Roma. All’opposto di Vienna, sotto la lente dei curatori del Padiglione, la capitale italiana si racconta come una città segnata, secondo Ngo, “da decenni di incuria istituzionale, speculazione e frammentazione sociale”. Ma è proprio in questi vuoti amministrativi che, secondo gli autori della ricerca, si aprono spazi di possibilità. Dove il settore pubblico non è arrivato, sono emerse pratiche auto-organizzate: progetti abitativi autogestiti, centri culturali, comunità solidali che reinventano gli spazi urbani in chiave collettiva.
Questa è la Roma parallela mostrata nel padiglione, attraverso il racconto visivo di 150 anni di lotta per la casa, attraverso la presentazione di 7 casi. Della città, spiega Romito, «abbiamo portato una narrazione particolare, reale, dal basso. Le persone che si ritrovano senza un luogo, senza spazi dove fare politica arte e cultura e in questi spazi le persone si sono autorganizzate». Da Metropoliz a Porto Fluviale e Spin Time, non sono solo soluzioni temporanee, ma veri e proprio laboratori sociali in cui si sperimentano nuovi modelli di convivenza, dove l’abitare diventa atto politico e culturale.

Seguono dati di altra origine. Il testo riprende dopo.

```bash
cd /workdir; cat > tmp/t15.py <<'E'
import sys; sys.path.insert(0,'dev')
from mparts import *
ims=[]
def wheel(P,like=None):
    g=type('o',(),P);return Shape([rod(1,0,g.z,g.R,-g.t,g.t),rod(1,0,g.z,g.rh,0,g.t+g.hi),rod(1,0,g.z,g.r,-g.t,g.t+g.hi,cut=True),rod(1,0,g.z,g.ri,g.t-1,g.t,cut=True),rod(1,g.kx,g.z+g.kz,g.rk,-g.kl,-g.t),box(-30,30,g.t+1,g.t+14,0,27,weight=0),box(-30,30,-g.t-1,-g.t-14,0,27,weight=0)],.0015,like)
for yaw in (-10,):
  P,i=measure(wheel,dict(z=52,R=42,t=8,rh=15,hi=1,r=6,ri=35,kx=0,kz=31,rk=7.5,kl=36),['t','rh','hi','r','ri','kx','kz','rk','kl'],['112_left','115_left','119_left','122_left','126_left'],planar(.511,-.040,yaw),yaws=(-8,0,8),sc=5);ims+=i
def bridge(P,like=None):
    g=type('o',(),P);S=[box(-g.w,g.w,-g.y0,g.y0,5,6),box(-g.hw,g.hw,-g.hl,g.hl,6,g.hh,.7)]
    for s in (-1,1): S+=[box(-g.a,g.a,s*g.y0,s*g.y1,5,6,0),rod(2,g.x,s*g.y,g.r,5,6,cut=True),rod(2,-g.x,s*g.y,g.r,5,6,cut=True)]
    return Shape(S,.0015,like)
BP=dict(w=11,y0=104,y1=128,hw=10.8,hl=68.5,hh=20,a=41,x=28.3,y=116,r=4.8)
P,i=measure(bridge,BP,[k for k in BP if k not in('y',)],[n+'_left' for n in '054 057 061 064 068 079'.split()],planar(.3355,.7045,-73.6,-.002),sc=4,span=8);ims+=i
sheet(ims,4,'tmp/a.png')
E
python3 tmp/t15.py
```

In questo contesto si inserisce il dibattito attuale, emerso durante la conferenza internazionale All We Need is Home tenutasi a Roma all’inizio di aprile. Un momento di confronto tra studiosi, attivisti, e rappresentanti di istituzioni, che ha sollevato interrogativi cruciali: può l’abitare essere pensato come diritto collettivo e non solo individuale? Come garantire spazi accessibili, non solo per la residenza, ma anche per l’azione culturale, politica e comunitaria?
Tra gli spunti più ricorrenti, l’urgenza di ripensare le politiche pubbliche a partire dalle pratiche già attive nei territori, e di riconoscere, anche sul piano istituzionale, il valore di ciò che oggi si muove ai margini. È emersa inoltre la proposta di immaginare forme di co-gestione tra enti pubblici e comunità locali, per superare la dicotomia tra legalità e legittimità che spesso pesa sulle esperienze auto-organizzate.
Il diritto all’abitare, infatti non si limita alla casa in senso stretto, ma si lega a un ecosistema urbano che renda effettiva una vita dignitosa
Come ha sottolineato l’assessore al Patrimonio e alle Politiche abitative di Roma Capitale, Andrea Tobia Zevi, è il contesto a rendere una casa un luogo realmente abitabile: «A Roma, come in molte altre capitali europee, troppe persone vivono in condizioni precarie, in balia di un mercato immobiliare sempre più inaccessibile. Bisogna mettere in rete competenze, buone pratiche e visione politica per costruire un’alleanza concreta tra le città europee».
Il Padiglione austriaco mette in dialogo Vienna e Roma non come modelli contrapposti, ma come due prospettive che rappresentano le contraddizioni e le potenzialità dell’abitare di oggi: da una parte la stabilità che deve essere garantita dall’intervento pubblico, dall’altra la vitalità delle iniziative dal basso. Ci invita a immaginare un futuro in cui le città non siano solo amministrate bene, ma realmente vissute dai loro abitanti.